Monday, October 26, 2009
A (very) short note on corporate governance
If by some unfortunate chance some person you encounter approvingly cites Eliot Spitzer on the question of corporate governance or ethics in business, delight them with this link.
CWCID: Glenn Reynolds.
5 Comments:
By Cassandra, at Mon Oct 26, 04:54:00 PM:
You know, I deserve major brownie points for not making the predictable comment here...
By Escort81, at Mon Oct 26, 06:49:00 PM:
Well, not having to be ladylike in the sense that Cassandra is, I guess I will give it a go: if the Washington Examiner instructs Spitzer to "put a sock in it," the question is what "it" is -- as in, which orifice?
By Noumenon, at Tue Oct 27, 06:21:00 AM:
So if I can fill up eight paragraphs talking about someone's political scandals they are never entitled to open their mouth about anything again? This article supports gagging Spitzer on issues of sexual fidelity and campaign finance, but doesn't really tarnish him on issues of corporate governance or business ethics.
, at
As a general comment and/or insight to the thinking of the Left: Why is it that the Left works so hard to silence any opposition? Is it because their ideas fall apart when they are put under any real scrutiny? I used to get mad at G.W.'s handling of the media's criticism of how his office mis-handled different things. They would sit there and take punch after punch and never return a single one. They would hardly ever get in front of a story and almost never take it to the American public in a formal way to state their case.

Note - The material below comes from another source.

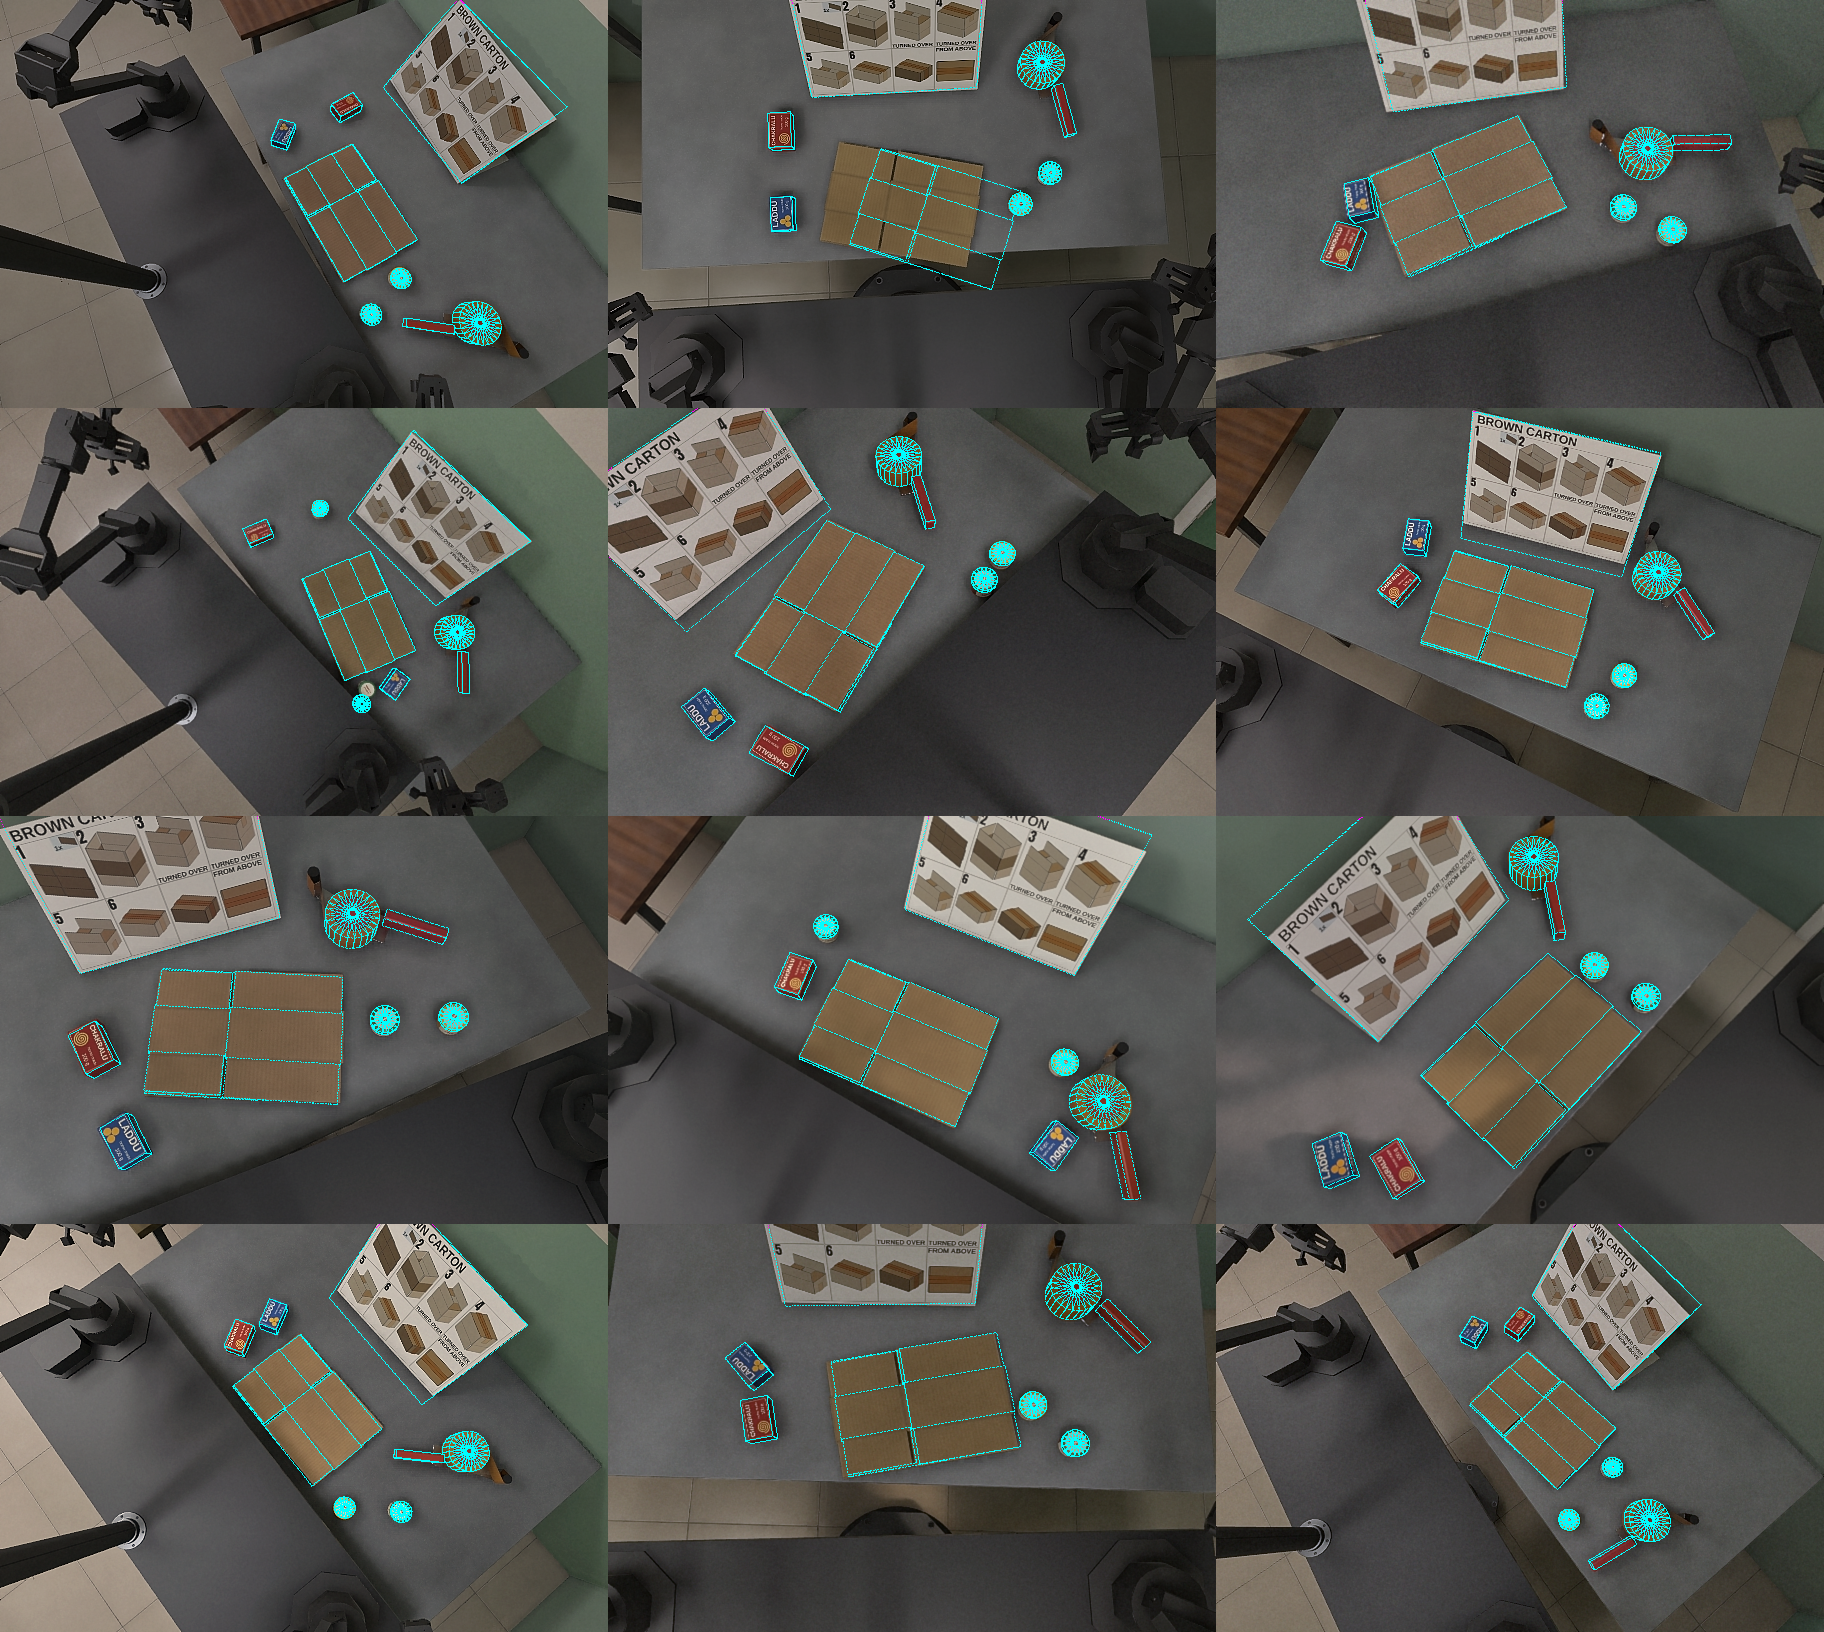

While this White House is trying to silence the only opposition media outlet - FOX (WSJ and IBD should be worried because I am sure they are next.)Guys like Spitzer are openly talking about ways to dismantle any organization that dares to ask questions, just like he did as AG and Governor. At what point does cognitive dissonance kick in? When does somebody from the Left realize that the reason they have to silence people is because they are probably right?
By Dawnfire82, at Tue Oct 27, 05:48:00 PM:
Noumenon: I think you need to re-read the article, if you read it in the first place. It attacks his propensity for using means available, including the organs of the state, to silence political opposition.
"but doesn't really tarnish him on issues of corporate governance or business ethics."
The article specifically addresses his credibility on 'corporate ethics:' "Lest anybody gets the idea that Spitzer can be considered a credible source on issues of corporate ethics, let's review a few facts about his own misuse and abuse of the public trust. During his successful 2006 campaign for governor, Spitzer loudly announced his return of more than $124,000 in campaign contributions he had received since 2003 from lawyers with the Milberg Weiss law firm in New York. The firm and four of its senior partners had been indicted on 20 counts as a criminal enterprise by the Justice Department for paying an estimated $11.7 million in bribes to plaintiffs in at least 150 cases going back to 1981. The firm received $250 million or more in tainted legal fees from the cases.
What Spitzer didn't say was that he kept an additional $42,555 in such contributions. Among the unreturned checks were $10,000 from senior partner Melvyn Weiss and $10,000 from senior partner David Bershad. Weiss was convicted and sentenced to 30 months in federal prison and $10 million in fines, while Bershad cut a deal with the government, got a six-month prison sentence, paid a $250,000 fine and forfeited $7.75 million. Spitzer also kept checks totaling $8,000 from Weiss senior partner Steven Schulman, who was convicted and served a six-month federal prison term.
These facts perhaps shed light on why Spitzer sat on his hands in 2004 when the Washington Legal Foundation filed an official complaint with him (emphasis mine) concerning Milberg Weiss."